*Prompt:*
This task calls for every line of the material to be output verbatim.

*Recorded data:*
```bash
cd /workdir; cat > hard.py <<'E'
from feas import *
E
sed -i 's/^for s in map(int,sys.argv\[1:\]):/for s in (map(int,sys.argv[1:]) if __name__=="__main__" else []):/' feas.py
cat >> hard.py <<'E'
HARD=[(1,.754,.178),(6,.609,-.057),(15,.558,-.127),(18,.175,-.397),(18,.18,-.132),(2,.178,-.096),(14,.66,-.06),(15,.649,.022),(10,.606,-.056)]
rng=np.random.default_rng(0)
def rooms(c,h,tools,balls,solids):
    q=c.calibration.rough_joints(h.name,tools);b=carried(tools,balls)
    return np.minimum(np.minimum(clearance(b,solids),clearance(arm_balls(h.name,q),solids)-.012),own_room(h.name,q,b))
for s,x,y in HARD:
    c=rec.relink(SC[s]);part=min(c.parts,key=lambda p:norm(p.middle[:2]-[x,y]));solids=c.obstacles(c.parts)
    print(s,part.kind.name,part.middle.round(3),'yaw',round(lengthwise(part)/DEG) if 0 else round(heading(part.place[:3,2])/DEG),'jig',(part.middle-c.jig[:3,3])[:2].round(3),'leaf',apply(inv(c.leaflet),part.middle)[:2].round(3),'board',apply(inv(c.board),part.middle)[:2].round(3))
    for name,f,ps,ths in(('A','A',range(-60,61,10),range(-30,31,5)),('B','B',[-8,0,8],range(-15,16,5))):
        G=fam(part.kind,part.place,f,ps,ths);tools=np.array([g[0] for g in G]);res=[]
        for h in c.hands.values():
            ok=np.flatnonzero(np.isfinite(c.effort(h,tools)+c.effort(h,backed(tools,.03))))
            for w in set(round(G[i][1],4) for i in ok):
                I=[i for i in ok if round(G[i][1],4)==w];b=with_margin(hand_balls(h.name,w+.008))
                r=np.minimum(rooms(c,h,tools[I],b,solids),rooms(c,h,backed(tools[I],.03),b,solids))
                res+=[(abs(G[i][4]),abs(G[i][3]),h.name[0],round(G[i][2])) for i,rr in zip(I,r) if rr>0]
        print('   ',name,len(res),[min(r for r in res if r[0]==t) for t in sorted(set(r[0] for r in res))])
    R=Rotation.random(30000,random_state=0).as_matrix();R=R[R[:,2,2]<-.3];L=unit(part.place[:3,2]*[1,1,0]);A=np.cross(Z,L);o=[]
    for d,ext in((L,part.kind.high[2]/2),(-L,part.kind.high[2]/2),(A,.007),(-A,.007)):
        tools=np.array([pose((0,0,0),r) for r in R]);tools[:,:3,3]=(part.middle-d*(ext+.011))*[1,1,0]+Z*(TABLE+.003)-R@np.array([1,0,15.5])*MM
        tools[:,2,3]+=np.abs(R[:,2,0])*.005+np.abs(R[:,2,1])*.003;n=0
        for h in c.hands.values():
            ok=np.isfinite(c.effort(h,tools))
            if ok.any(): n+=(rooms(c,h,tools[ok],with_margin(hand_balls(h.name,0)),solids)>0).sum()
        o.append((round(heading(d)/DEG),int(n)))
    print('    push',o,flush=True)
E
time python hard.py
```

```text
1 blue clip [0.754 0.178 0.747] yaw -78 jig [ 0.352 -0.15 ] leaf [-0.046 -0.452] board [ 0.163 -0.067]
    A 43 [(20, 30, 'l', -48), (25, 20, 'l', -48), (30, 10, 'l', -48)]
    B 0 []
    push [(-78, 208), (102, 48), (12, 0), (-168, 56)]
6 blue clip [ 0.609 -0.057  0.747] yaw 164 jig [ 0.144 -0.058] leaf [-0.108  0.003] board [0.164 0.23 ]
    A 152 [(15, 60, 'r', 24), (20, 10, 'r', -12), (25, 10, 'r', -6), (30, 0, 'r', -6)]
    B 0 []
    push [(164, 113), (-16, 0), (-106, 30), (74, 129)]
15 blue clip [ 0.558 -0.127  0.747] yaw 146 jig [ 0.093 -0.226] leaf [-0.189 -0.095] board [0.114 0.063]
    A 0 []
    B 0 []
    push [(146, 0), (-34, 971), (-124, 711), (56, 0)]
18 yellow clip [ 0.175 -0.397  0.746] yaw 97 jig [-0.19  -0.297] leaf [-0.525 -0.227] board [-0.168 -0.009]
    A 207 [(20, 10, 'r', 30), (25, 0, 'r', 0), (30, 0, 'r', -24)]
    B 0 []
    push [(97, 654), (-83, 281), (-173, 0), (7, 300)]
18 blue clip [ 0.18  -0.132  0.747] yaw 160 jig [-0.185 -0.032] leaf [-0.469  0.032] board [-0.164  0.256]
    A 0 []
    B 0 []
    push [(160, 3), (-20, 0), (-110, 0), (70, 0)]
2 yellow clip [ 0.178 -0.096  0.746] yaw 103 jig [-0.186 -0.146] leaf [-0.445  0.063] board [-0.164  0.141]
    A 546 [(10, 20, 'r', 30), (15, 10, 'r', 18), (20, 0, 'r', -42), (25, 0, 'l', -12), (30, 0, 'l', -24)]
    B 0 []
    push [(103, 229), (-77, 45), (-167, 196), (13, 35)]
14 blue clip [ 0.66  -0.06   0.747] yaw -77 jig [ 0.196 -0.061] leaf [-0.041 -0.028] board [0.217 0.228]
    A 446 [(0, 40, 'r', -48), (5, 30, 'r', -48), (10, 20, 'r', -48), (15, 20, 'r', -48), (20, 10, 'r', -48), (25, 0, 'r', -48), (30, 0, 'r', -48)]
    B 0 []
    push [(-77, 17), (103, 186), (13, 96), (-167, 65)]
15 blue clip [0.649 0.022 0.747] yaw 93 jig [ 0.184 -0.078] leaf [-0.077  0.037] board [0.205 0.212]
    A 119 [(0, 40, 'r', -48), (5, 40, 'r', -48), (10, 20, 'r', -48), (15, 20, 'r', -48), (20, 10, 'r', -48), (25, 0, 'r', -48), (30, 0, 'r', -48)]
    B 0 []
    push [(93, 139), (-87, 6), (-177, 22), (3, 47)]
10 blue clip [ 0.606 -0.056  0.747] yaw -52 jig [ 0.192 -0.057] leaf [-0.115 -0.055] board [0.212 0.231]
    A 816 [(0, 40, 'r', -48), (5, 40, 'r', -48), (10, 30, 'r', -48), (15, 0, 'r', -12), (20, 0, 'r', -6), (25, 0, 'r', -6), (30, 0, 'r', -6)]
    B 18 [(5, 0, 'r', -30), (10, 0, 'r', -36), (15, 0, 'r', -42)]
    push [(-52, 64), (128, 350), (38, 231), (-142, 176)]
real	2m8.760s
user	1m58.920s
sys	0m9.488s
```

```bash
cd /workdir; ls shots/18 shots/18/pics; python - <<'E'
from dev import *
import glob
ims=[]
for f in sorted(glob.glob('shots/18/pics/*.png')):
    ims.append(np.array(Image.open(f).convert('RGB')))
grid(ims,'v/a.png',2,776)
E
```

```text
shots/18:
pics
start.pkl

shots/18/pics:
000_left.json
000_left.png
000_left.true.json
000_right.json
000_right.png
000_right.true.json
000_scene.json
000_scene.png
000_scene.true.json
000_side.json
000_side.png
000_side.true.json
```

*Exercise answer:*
```bash
cd /workdir; cat > hard.py <<'E'
from feas import *
E
sed -i 's/^for s in map(int,sys.argv\[1:\]):/for s in (map(int,sys.argv[1:]) if __name__=="__main__" else []):/' feas.py
cat >> hard.py <<'E'
HARD=[(1,.754,.178),(6,.609,-.057),(15,.558,-.127),(18,.175,-.397),(18,.18,-.132),(2,.178,-.096),(14,.66,-.06),(15,.649,.022),(10,.606,-.056)]
rng=np.random.default_rng(0)
def rooms(c,h,tools,balls,solids):
    q=c.calibration.rough_joints(h.name,tools);b=carried(tools,balls)
    return np.minimum(np.minimum(clearance(b,solids),clearance(arm_balls(h.name,q),solids)-.012),own_room(h.name,q,b))
for s,x,y in HARD:
    c=rec.relink(SC[s]);part=min(c.parts,key=lambda p:norm(p.middle[:2]-[x,y]));solids=c.obstacles(c.parts)
    print(s,part.kind.name,part.middle.round(3),'yaw',round(lengthwise(part)/DEG) if 0 else round(heading(part.place[:3,2])/DEG),'jig',(part.middle-c.jig[:3,3])[:2].round(3),'leaf',apply(inv(c.leaflet),part.middle)[:2].round(3),'board',apply(inv(c.board),part.middle)[:2].round(3))
    for name,f,ps,ths in(('A','A',range(-60,61,10),range(-30,31,5)),('B','B',[-8,0,8],range(-15,16,5))):
        G=fam(part.kind,part.place,f,ps,ths);tools=np.array([g[0] for g in G]);res=[]
        for h in c.hands.values():
            ok=np.flatnonzero(np.isfinite(c.effort(h,tools)+c.effort(h,backed(tools,.03))))
            for w in set(round(G[i][1],4) for i in ok):
                I=[i for i in ok if round(G[i][1],4)==w];b=with_margin(hand_balls(h.name,w+.008))
                r=np.minimum(rooms(c,h,tools[I],b,solids),rooms(c,h,backed(tools[I],.03),b,solids))
                res+=[(abs(G[i][4]),abs(G[i][3]),h.name[0],round(G[i][2])) for i,rr in zip(I,r) if rr>0]
        print('   ',name,len(res),[min(r for r in res if r[0]==t) for t in sorted(set(r[0] for r in res))])
    R=Rotation.random(30000,random_state=0).as_matrix();R=R[R[:,2,2]<-.3];L=unit(part.place[:3,2]*[1,1,0]);A=np.cross(Z,L);o=[]
    for d,ext in((L,part.kind.high[2]/2),(-L,part.kind.high[2]/2),(A,.007),(-A,.007)):
        tools=np.array([pose((0,0,0),r) for r in R]);tools[:,:3,3]=(part.middle-d*(ext+.011))*[1,1,0]+Z*(TABLE+.003)-R@np.array([1,0,15.5])*MM
        tools[:,2,3]+=np.abs(R[:,2,0])*.005+np.abs(R[:,2,1])*.003;n=0
        for h in c.hands.values():
            ok=np.isfinite(c.effort(h,tools))
            if ok.any(): n+=(rooms(c,h,tools[ok],with_margin(hand_balls(h.name,0)),solids)>0).sum()
        o.append((round(heading(d)/DEG),int(n)))
    print('    push',o,flush=True)
E
time python hard.py
```

```text
1 blue clip [0.754 0.178 0.747] yaw -78 jig [ 0.352 -0.15 ] leaf [-0.046 -0.452] board [ 0.163 -0.067]
    A 43 [(20, 30, 'l', -48), (25, 20, 'l', -48), (30, 10, 'l', -48)]
    B 0 []
    push [(-78, 208), (102, 48), (12, 0), (-168, 56)]
6 blue clip [ 0.609 -0.057  0.747] yaw 164 jig [ 0.144 -0.058] leaf [-0.108  0.003] board [0.164 0.23 ]
    A 152 [(15, 60, 'r', 24), (20, 10, 'r', -12), (25, 10, 'r', -6), (30, 0, 'r', -6)]
    B 0 []
    push [(164, 113), (-16, 0), (-106, 30), (74, 129)]
15 blue clip [ 0.558 -0.127  0.747] yaw 146 jig [ 0.093 -0.226] leaf [-0.189 -0.095] board [0.114 0.063]
    A 0 []
    B 0 []
    push [(146, 0), (-34, 971), (-124, 711), (56, 0)]
18 yellow clip [ 0.175 -0.397  0.746] yaw 97 jig [-0.19  -0.297] leaf [-0.525 -0.227] board [-0.168 -0.009]
    A 207 [(20, 10, 'r', 30), (25, 0, 'r', 0), (30, 0, 'r', -24)]
    B 0 []
    push [(97, 654), (-83, 281), (-173, 0), (7, 300)]
18 blue clip [ 0.18  -0.132  0.747] yaw 160 jig [-0.185 -0.032] leaf [-0.469  0.032] board [-0.164  0.256]
    A 0 []
    B 0 []
    push [(160, 3), (-20, 0), (-110, 0), (70, 0)]
2 yellow clip [ 0.178 -0.096  0.746] yaw 103 jig [-0.186 -0.146] leaf [-0.445  0.063] board [-0.164  0.141]
    A 546 [(10, 20, 'r', 30), (15, 10, 'r', 18), (20, 0, 'r', -42), (25, 0, 'l', -12), (30, 0, 'l', -24)]
    B 0 []
    push [(103, 229), (-77, 45), (-167, 196), (13, 35)]
14 blue clip [ 0.66  -0.06   0.747] yaw -77 jig [ 0.196 -0.061] leaf [-0.041 -0.028] board [0.217 0.228]
    A 446 [(0, 40, 'r', -48), (5, 30, 'r', -48), (10, 20, 'r', -48), (15, 20, 'r', -48), (20, 10, 'r', -48), (25, 0, 'r', -48), (30, 0, 'r', -48)]
    B 0 []
    push [(-77, 17), (103, 186), (13, 96), (-167, 65)]
15 blue clip [0.649 0.022 0.747] yaw 93 jig [ 0.184 -0.078] leaf [-0.077  0.037] board [0.205 0.212]
    A 119 [(0, 40, 'r', -48), (5, 40, 'r', -48), (10, 20, 'r', -48), (15, 20, 'r', -48), (20, 10, 'r', -48), (25, 0, 'r', -48), (30, 0, 'r', -48)]
    B 0 []
    push [(93, 139), (-87, 6), (-177, 22), (3, 47)]
10 blue clip [ 0.606 -0.056  0.747] yaw -52 jig [ 0.192 -0.057] leaf [-0.115 -0.055] board [0.212 0.231]
    A 816 [(0, 40, 'r', -48), (5, 40, 'r', -48), (10, 30, 'r', -48), (15, 0, 'r', -12), (20, 0, 'r', -6), (25, 0, 'r', -6), (30, 0, 'r', -6)]
    B 18 [(5, 0, 'r', -30), (10, 0, 'r', -36), (15, 0, 'r', -42)]
    push [(-52, 64), (128, 350), (38, 231), (-142, 176)]
real	2m8.760s
user	1m58.920s
sys	0m9.488s
```

```bash
cd /workdir; ls shots/18 shots/18/pics; python - <<'E'
from dev import *
import glob
ims=[]
for f in sorted(glob.glob('shots/18/pics/*.png')):
    ims.append(np.array(Image.open(f).convert('RGB')))
grid(ims,'v/a.png',2,776)
E
```

```text
shots/18:
pics
start.pkl

shots/18/pics:
000_left.json
000_left.png
000_left.true.json
000_right.json
000_right.png
000_right.true.json
000_scene.json
000_scene.png
000_scene.true.json
000_side.json
000_side.png
000_side.true.json
```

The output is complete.